I’m strangely comforted by the fact that this person who contributed so profoundly to my life through their words isn’t spending these days hawking them online. Maybe they’re writing. Maybe they’re not. Maybe they’re no longer alive and all they will write has already been penned. Regardless, their words mattered. To this woman, hungry for something she couldn’t name who found it in their books, they, and their words, mattered.
I’m reminded that the influence a writer has in the world is not tied to the number of online platforms they’re active on or the volume of people who subscribe to their Substacks or websites. It’s the words themselves that make the difference. And whether an author publishes one book or ten or none, has thousands of followers or none, if they’re faithful to the work there’s a strong chance it will impact at least one person—and that is enough. It should be enough. It is enough.
Choosing to remain active online in this space or that is just that: a choice. It’s one we make for a season and reevaluate when something changes. (Make no mistake, not giving this consideration is making a choice in itself.) There’s no one size fits all, no right vs wrong.
The speed and pace of our life here in this country, the noise and the demand of it, the sheer unadulterated motion of it, are almost too much for me to cope with.
~ Robert Benson, Between the Dreaming and the Coming True: The Road Home to God, 1996
If the demands of the world were overwhelming for Robert Benson in 1996, imagine the impact twenty years later in 2026 when all of this *waves hands around* is happening. Some feel it more than others and, for better or worse, I’m one of the feelers. Maybe you too?

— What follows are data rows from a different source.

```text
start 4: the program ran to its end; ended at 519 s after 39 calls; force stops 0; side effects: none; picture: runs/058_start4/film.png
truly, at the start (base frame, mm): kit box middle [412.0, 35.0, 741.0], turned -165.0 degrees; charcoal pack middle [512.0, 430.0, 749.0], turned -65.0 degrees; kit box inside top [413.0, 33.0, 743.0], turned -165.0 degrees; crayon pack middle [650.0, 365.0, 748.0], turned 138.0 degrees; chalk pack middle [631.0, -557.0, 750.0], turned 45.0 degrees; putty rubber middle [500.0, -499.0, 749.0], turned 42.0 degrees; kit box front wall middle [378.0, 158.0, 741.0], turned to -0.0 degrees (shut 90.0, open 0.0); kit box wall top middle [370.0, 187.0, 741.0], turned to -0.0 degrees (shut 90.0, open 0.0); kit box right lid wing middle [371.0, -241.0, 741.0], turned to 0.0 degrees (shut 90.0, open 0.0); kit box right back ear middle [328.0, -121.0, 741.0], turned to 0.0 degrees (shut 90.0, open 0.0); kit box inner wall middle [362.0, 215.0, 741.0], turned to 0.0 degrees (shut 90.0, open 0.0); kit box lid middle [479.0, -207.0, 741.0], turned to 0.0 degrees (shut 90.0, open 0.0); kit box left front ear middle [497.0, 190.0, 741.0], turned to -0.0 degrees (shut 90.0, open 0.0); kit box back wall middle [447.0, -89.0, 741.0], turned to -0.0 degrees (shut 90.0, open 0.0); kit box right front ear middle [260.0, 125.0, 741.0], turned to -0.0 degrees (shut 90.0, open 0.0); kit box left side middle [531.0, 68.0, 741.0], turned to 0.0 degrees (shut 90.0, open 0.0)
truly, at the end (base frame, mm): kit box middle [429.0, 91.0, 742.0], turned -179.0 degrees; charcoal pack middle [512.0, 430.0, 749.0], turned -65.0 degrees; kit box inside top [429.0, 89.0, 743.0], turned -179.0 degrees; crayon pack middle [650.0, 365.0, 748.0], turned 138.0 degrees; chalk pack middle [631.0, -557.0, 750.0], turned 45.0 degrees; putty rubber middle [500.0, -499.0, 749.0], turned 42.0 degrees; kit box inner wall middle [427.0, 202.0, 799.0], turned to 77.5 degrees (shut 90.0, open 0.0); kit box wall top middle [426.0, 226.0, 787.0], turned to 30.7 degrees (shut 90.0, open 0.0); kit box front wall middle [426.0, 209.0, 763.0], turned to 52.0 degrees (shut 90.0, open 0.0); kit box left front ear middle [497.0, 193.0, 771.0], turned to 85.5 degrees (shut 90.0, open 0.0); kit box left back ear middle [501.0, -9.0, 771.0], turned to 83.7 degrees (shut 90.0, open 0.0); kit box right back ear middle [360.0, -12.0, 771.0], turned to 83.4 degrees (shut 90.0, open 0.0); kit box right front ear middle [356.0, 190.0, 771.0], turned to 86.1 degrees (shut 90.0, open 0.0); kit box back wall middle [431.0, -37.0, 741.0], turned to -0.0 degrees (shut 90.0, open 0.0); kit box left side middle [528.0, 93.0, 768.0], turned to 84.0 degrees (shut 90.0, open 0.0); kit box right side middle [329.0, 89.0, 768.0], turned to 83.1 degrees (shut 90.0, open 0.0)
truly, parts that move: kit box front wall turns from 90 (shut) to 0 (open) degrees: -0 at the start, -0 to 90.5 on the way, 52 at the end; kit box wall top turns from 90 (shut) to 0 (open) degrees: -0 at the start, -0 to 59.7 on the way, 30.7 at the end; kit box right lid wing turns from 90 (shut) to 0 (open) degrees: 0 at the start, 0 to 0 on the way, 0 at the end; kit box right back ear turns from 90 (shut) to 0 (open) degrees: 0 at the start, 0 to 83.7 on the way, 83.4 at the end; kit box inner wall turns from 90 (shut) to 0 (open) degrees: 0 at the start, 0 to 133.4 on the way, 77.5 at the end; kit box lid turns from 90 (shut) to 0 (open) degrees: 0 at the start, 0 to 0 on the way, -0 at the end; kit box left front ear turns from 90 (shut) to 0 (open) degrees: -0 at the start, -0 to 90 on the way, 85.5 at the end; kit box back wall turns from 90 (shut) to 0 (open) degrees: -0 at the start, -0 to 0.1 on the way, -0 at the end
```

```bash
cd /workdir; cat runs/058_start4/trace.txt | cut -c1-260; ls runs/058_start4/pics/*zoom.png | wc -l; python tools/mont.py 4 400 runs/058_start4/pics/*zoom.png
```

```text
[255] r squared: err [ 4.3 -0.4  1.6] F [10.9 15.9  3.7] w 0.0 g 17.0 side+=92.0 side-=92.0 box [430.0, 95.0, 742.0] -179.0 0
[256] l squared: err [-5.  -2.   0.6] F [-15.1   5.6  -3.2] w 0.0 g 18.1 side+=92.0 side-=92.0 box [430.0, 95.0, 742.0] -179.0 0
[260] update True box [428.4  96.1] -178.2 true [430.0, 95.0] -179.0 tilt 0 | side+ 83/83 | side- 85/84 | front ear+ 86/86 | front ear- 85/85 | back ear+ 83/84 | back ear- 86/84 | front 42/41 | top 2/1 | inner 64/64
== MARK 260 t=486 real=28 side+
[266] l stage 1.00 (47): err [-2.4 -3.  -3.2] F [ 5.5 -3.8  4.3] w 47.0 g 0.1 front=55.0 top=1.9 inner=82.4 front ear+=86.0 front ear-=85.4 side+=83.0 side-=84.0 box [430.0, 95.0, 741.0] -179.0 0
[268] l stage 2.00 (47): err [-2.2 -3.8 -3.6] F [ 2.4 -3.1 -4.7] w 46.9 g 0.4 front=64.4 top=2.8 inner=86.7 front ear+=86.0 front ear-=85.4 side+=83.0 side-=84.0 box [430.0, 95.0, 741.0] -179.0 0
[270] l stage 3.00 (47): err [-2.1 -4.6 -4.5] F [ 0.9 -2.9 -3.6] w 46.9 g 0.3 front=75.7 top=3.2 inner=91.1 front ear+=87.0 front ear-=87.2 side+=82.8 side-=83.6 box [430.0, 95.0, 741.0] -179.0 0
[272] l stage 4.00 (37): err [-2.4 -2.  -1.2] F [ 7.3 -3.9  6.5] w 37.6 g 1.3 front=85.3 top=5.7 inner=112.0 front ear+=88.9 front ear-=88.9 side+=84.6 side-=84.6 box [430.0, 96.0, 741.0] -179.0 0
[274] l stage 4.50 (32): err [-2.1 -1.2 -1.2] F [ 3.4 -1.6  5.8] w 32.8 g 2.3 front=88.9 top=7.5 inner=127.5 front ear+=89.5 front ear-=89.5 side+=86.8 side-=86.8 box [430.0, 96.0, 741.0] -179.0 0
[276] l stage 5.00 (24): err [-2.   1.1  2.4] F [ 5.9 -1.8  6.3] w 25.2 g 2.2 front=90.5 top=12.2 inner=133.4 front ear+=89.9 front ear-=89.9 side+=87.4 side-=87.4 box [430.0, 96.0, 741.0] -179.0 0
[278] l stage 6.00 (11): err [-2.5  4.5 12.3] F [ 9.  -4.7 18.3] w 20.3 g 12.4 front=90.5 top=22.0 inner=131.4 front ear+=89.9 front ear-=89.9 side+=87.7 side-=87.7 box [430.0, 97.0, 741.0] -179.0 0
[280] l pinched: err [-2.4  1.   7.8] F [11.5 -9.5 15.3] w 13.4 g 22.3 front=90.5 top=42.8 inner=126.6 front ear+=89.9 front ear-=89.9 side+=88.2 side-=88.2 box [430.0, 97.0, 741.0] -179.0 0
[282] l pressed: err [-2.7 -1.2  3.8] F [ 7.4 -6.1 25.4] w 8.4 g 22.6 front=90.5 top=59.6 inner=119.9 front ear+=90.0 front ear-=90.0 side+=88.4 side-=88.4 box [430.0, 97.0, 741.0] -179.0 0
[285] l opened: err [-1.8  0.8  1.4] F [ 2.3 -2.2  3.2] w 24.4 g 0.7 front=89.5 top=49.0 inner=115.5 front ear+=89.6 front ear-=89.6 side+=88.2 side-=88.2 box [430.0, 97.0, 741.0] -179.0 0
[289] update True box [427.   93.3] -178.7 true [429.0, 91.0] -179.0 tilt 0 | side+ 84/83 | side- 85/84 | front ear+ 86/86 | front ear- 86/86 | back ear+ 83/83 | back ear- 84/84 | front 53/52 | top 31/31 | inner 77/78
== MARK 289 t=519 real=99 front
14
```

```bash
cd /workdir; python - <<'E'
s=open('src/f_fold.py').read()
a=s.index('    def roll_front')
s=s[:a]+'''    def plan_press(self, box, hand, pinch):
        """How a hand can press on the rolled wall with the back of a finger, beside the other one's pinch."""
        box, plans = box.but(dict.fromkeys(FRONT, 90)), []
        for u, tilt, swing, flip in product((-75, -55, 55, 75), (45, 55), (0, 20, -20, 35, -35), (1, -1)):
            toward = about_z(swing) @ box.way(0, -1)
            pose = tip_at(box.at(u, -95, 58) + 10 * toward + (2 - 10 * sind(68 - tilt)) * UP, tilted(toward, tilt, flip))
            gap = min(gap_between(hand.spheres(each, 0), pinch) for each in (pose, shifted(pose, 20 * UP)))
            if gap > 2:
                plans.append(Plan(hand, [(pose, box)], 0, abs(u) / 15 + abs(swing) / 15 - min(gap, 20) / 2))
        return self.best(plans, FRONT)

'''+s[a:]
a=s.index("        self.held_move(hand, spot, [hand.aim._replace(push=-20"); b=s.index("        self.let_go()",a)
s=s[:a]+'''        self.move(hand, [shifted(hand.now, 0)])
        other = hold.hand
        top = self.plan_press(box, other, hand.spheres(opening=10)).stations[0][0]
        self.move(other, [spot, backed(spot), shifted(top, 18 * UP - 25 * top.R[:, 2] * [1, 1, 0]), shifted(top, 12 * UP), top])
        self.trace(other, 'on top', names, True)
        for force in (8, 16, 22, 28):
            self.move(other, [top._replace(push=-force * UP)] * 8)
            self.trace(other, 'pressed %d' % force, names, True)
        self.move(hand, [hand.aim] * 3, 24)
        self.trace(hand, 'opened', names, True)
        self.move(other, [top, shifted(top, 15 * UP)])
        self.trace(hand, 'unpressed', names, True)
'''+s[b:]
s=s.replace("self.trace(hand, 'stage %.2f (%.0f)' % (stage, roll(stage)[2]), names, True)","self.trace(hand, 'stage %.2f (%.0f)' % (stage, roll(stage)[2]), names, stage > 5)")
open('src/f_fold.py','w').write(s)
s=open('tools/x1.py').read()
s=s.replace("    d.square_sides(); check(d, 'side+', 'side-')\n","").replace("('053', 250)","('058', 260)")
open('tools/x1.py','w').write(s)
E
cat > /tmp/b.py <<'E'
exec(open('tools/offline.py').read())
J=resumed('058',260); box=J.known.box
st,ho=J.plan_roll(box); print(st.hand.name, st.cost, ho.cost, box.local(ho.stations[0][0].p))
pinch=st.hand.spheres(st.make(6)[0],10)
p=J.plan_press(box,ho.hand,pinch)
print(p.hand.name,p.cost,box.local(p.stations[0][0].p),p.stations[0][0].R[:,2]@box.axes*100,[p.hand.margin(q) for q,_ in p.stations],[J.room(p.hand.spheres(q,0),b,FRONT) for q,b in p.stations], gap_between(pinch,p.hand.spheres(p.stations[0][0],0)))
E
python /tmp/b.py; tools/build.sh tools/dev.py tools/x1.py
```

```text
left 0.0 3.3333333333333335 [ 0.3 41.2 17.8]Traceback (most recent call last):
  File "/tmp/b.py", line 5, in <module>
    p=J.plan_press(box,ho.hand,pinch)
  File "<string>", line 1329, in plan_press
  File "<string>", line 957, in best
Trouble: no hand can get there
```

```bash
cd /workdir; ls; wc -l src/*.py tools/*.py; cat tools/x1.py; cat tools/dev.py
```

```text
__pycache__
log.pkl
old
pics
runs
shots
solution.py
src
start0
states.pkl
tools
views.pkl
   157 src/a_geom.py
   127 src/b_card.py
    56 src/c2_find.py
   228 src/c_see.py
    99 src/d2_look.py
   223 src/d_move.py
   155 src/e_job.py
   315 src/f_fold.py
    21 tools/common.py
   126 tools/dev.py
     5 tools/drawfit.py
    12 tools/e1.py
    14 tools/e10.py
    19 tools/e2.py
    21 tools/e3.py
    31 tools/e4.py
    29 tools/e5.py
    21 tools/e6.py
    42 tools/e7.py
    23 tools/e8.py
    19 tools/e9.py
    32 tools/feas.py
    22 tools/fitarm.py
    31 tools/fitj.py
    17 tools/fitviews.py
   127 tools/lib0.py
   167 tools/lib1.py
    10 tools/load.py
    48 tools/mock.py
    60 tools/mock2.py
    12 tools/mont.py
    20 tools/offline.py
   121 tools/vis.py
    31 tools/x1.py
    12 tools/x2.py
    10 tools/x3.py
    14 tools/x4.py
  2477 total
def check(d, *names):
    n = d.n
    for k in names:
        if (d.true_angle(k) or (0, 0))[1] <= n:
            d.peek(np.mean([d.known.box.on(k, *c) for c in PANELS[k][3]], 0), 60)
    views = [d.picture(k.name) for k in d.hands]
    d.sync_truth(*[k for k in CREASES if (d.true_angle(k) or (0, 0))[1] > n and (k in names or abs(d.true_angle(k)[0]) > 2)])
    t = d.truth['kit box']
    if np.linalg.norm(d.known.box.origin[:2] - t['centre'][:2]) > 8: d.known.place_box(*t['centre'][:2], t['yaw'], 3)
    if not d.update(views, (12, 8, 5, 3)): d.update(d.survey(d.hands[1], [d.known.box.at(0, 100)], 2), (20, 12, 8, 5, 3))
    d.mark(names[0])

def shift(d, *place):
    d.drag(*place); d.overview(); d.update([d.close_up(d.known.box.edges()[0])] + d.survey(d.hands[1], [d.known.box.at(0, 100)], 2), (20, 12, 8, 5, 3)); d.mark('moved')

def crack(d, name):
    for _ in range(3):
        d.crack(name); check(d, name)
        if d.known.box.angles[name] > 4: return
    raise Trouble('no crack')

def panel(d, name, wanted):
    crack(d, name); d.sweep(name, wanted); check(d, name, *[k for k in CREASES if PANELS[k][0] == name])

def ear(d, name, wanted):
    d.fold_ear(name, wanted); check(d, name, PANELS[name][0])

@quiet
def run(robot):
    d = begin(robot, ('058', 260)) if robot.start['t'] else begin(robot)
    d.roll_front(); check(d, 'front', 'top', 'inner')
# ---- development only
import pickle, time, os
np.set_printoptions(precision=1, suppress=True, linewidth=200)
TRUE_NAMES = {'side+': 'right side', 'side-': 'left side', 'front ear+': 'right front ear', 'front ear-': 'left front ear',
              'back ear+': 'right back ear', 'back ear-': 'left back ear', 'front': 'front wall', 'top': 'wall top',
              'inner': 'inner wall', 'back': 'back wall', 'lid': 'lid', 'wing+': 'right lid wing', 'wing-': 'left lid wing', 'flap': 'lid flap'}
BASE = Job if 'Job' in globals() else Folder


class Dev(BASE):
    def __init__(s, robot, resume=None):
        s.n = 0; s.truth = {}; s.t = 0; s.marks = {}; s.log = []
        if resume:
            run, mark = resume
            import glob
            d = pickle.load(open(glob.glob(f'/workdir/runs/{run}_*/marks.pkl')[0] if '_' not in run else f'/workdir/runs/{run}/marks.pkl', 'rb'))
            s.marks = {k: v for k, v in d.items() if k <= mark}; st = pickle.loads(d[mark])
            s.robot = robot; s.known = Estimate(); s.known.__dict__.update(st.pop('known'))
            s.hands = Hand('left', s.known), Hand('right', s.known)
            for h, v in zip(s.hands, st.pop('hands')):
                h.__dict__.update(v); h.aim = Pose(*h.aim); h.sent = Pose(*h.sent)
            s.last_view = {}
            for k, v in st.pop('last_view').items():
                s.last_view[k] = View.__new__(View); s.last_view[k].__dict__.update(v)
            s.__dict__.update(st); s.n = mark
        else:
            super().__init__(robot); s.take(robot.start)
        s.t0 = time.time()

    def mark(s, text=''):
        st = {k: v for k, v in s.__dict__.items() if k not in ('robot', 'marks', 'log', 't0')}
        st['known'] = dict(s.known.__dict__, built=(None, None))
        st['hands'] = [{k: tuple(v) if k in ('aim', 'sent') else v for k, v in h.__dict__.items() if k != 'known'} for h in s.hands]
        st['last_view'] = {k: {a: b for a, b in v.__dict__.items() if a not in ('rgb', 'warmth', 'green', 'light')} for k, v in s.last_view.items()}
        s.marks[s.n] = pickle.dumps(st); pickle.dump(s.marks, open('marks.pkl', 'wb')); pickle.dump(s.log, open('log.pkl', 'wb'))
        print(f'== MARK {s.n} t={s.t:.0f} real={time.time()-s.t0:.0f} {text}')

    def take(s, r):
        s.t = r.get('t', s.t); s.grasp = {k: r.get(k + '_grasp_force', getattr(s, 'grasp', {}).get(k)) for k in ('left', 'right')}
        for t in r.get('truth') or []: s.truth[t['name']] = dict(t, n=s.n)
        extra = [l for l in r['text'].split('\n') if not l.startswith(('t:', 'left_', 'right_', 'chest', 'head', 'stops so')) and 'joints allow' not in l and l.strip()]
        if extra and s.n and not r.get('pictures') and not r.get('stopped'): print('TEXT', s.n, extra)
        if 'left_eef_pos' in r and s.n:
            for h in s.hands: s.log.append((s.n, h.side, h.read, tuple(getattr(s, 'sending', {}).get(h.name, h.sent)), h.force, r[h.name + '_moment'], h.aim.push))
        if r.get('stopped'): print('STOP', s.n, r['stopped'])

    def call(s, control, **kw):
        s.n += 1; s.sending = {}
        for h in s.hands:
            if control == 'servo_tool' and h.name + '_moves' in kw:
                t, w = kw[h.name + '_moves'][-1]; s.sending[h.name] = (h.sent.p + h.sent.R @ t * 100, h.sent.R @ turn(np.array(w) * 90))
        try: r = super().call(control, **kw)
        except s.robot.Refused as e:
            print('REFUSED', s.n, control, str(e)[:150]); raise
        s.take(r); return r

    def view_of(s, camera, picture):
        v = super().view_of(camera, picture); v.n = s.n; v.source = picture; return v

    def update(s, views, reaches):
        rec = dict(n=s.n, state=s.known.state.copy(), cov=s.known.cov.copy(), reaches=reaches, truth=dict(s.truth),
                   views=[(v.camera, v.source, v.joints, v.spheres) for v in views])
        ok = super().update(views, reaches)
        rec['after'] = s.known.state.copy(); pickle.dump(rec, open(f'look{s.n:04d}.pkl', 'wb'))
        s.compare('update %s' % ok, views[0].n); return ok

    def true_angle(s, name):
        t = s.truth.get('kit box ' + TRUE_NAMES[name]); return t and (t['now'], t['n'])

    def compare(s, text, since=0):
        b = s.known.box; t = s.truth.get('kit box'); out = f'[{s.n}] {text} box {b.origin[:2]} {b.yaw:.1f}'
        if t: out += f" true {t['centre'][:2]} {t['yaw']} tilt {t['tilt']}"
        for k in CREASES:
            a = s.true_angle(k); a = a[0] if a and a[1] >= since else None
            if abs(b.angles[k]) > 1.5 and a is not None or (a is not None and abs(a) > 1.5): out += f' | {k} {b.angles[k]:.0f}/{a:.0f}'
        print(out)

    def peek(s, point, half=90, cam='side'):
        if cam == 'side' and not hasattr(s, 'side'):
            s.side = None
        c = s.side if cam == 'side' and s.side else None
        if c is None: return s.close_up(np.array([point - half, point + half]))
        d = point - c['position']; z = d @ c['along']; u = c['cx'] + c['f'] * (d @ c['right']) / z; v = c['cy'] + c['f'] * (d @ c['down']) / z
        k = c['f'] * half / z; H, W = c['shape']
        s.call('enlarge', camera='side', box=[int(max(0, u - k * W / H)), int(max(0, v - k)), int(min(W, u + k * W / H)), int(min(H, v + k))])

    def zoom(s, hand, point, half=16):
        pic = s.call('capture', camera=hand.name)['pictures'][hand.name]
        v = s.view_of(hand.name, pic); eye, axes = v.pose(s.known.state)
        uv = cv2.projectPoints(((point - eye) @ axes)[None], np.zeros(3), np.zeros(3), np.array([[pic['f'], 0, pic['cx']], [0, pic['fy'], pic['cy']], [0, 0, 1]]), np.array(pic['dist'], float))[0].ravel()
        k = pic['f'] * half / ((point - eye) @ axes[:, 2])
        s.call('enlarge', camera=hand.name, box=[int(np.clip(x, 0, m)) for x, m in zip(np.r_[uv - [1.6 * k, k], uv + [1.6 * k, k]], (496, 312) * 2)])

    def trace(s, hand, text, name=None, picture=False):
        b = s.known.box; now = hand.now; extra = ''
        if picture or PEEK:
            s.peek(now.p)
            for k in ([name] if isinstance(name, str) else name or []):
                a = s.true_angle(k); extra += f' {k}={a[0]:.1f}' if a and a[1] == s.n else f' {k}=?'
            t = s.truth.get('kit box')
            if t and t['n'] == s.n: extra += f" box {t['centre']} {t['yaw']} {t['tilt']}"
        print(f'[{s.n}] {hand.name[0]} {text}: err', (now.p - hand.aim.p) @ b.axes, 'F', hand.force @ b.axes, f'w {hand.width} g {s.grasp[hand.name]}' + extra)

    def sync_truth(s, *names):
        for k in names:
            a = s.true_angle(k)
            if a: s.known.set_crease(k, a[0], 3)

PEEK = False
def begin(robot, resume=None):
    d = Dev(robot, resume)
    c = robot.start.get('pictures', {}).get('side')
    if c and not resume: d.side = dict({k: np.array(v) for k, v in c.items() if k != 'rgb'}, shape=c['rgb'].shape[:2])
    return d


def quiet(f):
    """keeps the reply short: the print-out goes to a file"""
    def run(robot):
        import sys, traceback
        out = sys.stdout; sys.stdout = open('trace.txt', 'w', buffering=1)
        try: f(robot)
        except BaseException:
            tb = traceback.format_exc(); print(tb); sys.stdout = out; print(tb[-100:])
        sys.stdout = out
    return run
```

I feel pretty jaded about a lot of things. Lately I’ve been turtling (so called after the defensive posture a turtle takes by retreating into their shell when they feel unsafe). Everything “out there” feels like too much, and my natural response is to withdraw where it’s safe and quiet and I can think. In the sanctuary I make choices, change direction, let things go and consider picking other things up to fill the space left behind. (But no. Not yet. Maybe not ever.)
Anyway, my creative dam has been breached and creativity is flowing again. It took words to chip away at the blockage until it let go so more words can be released. Makes one want to write even more, doesn’t it? I’m back to my write-a-bad-poem-a-day routine in the morning; it feels so right for this season. That, and longhand journaling and blogging, is enough for now, and maybe always.
(This has been cross posted on Substack and my website, where I spend most of my time these days.)
I post regularly on my website at https://lindahoye.com/ and occasionally here on Substack.







I was glad to read you here, Linda. Glad to read this. Thank you.